Friday, 2 March 2018

debugging - What is private bytes, virtual bytes, working set?



I am trying to use the perfmon windows utility to debug memory leaks in a process.



This is how perfmon explains the terms:



Working Set is the current size, in bytes, of the Working Set of this process. The Working Set is the set of memory pages touched recently by the threads in the process. If free memory in the computer is above a threshold, pages are left in the Working Set of a process even if they are not in use. When free memory falls below a threshold, pages are trimmed from Working Sets. If they are needed they will then be soft-faulted back into the Working Set before leaving main memory.



Virtual Bytes is the current size, in bytes, of the virtual address space the process is using. Use of virtual address space does not necessarily imply corresponding use of either disk or main memory pages. Virtual space is finite, and the process can limit its ability to load libraries.




Private Bytes is the current size, in bytes, of memory that this process has allocated that cannot be shared with other processes.



These are the questions I have:



Is it the Private Bytes which I should measure to be sure if the process is having any leaks as it does not involve any shared libraries and any leaks, if happening, will come from the process itself?



What is the total memory consumed by the process? Is it the Virtual Bytes or is it the sum of Virtual Bytes and Working Set?



Is there any relation between Private Bytes, Working Set and Virtual Bytes?




Are there any other tools that give a better idea of the memory usage?


Answer



The short answer to this question is that none of these values are a reliable indicator of how much memory an executable is actually using, and none of them are really appropriate for debugging a memory leak.
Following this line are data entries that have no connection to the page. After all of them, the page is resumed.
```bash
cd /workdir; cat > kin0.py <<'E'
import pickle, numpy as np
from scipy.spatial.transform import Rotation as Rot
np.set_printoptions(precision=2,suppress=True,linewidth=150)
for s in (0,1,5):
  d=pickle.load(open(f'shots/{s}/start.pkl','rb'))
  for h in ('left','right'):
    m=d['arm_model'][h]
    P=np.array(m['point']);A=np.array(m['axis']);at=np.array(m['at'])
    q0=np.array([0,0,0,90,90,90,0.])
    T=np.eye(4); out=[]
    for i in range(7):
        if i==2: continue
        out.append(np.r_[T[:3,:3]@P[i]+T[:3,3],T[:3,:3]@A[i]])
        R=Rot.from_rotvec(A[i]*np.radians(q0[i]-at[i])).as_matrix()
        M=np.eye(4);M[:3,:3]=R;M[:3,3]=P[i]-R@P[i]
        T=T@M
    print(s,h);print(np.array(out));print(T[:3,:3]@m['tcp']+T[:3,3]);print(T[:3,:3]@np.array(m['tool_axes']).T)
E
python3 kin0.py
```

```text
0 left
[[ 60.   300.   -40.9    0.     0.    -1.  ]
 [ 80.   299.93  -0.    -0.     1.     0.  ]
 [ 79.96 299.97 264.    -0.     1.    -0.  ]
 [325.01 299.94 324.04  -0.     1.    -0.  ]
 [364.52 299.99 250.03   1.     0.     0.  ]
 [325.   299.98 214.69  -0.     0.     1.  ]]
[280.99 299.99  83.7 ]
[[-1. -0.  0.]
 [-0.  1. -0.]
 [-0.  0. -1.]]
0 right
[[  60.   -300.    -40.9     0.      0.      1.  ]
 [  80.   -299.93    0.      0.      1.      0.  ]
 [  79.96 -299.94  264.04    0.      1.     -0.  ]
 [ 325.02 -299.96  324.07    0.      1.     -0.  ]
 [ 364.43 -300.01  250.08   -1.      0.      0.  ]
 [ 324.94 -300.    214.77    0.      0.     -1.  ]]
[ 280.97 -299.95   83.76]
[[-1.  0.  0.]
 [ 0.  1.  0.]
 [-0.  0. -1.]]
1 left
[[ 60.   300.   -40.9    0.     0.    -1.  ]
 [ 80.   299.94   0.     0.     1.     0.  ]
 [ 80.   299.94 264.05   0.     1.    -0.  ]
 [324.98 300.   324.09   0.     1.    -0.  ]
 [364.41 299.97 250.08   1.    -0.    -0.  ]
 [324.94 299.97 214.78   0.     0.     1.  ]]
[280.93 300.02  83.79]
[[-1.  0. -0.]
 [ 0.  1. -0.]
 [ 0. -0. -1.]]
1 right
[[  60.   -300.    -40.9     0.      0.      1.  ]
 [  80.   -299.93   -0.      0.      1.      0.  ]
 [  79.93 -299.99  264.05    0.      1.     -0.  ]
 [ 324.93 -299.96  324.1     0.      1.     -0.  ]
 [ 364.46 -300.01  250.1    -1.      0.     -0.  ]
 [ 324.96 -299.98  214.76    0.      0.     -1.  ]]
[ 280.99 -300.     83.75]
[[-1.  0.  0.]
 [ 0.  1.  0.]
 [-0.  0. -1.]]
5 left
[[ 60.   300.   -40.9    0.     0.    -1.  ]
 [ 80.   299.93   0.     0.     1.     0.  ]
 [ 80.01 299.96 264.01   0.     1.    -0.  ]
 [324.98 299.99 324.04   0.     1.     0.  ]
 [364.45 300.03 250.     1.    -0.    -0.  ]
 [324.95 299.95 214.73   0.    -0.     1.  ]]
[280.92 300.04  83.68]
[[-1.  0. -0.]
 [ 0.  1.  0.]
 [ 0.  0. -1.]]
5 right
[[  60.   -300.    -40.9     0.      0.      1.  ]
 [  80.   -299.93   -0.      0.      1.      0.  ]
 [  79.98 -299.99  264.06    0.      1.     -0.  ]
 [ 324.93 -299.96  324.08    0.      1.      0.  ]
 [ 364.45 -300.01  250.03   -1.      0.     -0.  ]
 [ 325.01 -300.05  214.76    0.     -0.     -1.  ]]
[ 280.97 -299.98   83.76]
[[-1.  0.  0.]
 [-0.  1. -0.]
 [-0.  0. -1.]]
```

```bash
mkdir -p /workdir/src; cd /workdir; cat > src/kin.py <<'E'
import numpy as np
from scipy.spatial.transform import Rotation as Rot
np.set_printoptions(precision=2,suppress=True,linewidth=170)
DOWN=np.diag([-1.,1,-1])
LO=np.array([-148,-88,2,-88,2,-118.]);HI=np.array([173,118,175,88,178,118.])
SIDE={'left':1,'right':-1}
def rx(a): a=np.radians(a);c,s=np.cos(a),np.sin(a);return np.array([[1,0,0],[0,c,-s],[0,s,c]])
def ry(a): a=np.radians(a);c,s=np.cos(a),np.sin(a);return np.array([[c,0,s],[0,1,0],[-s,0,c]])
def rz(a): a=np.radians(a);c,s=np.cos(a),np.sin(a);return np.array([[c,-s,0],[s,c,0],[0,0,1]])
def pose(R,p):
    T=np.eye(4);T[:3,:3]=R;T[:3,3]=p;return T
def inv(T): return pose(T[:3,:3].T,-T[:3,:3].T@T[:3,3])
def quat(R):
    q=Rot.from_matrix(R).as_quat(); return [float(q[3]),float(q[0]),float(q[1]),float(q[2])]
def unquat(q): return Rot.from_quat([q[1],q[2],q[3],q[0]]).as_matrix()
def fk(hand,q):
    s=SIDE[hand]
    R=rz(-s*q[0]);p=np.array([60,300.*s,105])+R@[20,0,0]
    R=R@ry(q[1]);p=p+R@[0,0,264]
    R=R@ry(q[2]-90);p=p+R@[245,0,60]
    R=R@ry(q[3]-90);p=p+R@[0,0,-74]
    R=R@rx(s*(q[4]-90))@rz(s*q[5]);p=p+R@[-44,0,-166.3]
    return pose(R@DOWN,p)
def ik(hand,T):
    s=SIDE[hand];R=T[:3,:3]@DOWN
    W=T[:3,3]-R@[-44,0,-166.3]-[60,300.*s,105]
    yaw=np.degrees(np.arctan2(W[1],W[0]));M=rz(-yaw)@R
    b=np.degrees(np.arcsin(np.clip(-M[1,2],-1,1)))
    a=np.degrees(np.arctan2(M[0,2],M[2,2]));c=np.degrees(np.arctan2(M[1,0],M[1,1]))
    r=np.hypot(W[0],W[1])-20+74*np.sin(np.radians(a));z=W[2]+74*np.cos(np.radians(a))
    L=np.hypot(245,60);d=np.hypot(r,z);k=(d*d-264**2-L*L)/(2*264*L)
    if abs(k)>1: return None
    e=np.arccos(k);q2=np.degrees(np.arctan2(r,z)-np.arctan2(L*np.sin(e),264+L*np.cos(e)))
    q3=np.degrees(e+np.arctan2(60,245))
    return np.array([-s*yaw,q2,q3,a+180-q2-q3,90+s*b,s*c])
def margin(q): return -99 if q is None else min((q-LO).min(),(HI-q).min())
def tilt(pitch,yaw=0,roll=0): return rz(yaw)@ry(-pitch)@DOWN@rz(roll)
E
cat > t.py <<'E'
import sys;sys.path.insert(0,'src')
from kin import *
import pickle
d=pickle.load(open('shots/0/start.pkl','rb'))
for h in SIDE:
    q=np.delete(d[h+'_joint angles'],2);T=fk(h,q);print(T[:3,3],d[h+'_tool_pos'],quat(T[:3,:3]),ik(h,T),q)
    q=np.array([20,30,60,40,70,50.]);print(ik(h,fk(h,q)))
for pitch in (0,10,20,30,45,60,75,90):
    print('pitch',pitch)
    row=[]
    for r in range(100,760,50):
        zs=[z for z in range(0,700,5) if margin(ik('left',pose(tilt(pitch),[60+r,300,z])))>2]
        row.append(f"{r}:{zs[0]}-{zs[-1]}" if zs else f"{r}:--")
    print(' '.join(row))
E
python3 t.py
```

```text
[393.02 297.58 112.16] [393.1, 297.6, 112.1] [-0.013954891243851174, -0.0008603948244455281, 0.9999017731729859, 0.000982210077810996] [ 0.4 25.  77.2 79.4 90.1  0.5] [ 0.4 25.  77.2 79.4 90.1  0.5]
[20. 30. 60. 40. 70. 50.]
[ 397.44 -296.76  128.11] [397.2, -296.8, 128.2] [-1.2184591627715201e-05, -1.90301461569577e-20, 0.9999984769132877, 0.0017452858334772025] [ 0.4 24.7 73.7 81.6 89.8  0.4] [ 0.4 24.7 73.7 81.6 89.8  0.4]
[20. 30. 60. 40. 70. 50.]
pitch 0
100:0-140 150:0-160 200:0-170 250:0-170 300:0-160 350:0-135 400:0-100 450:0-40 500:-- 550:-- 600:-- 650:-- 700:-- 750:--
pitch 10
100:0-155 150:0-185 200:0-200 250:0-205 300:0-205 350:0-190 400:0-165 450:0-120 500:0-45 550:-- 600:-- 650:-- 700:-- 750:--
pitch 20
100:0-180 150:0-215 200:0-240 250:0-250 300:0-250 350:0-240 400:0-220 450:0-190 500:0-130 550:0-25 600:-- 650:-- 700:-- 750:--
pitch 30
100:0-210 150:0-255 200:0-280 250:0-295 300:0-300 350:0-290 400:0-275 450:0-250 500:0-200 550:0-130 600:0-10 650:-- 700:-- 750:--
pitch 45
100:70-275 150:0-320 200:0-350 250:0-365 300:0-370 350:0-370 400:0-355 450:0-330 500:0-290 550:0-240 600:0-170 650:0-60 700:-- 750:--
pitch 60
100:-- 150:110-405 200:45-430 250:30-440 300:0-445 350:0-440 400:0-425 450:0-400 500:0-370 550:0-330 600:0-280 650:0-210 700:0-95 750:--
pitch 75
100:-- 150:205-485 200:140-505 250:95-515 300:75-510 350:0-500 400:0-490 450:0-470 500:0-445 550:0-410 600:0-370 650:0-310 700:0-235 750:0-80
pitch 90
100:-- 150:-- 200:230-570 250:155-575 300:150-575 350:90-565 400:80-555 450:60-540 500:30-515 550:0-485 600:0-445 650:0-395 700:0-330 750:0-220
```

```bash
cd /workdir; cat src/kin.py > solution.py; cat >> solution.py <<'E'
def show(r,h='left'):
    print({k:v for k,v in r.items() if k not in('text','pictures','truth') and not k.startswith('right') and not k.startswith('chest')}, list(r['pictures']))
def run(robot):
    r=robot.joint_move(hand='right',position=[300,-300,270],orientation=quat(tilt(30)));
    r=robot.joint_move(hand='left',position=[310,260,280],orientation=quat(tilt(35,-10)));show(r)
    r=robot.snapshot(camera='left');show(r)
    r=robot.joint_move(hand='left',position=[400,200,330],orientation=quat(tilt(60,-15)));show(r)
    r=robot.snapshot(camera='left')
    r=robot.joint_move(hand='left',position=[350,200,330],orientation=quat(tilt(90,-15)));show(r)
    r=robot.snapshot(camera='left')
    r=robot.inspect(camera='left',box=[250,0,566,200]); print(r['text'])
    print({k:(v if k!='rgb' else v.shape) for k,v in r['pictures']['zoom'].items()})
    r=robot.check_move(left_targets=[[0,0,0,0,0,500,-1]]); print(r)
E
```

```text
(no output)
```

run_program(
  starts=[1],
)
Private Bytes refer to the amount of memory that the process executable has asked for - not necessarily the amount it is actually using. They are "private" because they (usually) exclude memory-mapped files (i.e. shared DLLs). But - here's the catch - they don't necessarily exclude memory allocated by those files. There is no way to tell whether a change in private bytes was due to the executable itself, or due to a linked library. Private bytes are also not exclusively physical memory; they can be paged to disk or in the standby page list (i.e. no longer in use, but not paged yet either).



Working Set refers to the total physical memory (RAM) used by the process. However, unlike private bytes, this also includes memory-mapped files and various other resources, so it's an even less accurate measurement than the private bytes. This is the same value that gets reported in Task Manager's "Mem Usage" and has been the source of endless amounts of confusion in recent years. Memory in the Working Set is "physical" in the sense that it can be addressed without a page fault; however, the standby page list is also still physically in memory but not reported in the Working Set, and this is why you might see the "Mem Usage" suddenly drop when you minimize an application.



Virtual Bytes are the total virtual address space occupied by the entire process. This is like the working set, in the sense that it includes memory-mapped files (shared DLLs), but it also includes data in the standby list and data that has already been paged out and is sitting in a pagefile on disk somewhere. The total virtual bytes used by every process on a system under heavy load will add up to significantly more memory than the machine actually has.




So the relationships are:




  • Private Bytes are what your app has actually allocated, but include pagefile usage;

  • Working Set is the non-paged Private Bytes plus memory-mapped files;

  • Virtual Bytes are the Working Set plus paged Private Bytes and standby list.



There's another problem here; just as shared libraries can allocate memory inside your application module, leading to potential false positives reported in your app's Private Bytes, your application may also end up allocating memory inside the shared modules, leading to false negatives. That means it's actually possible for your application to have a memory leak that never manifests itself in the Private Bytes at all. Unlikely, but possible.




Private Bytes are a reasonable approximation of the amount of memory your executable is using and can be used to help narrow down a list of potential candidates for a memory leak; if you see the number growing and growing constantly and endlessly, you would want to check that process for a leak. This cannot, however, prove that there is or is not a leak.



One of the most effective tools for detecting/correcting memory leaks in Windows is actually Visual Studio (link goes to page on using VS for memory leaks, not the product page). Rational Purify is another possibility. Microsoft also has a more general best practices document on this subject. There are more tools listed in this previous question.



I hope this clears a few things up! Tracking down memory leaks is one of the most difficult things to do in debugging. Good luck.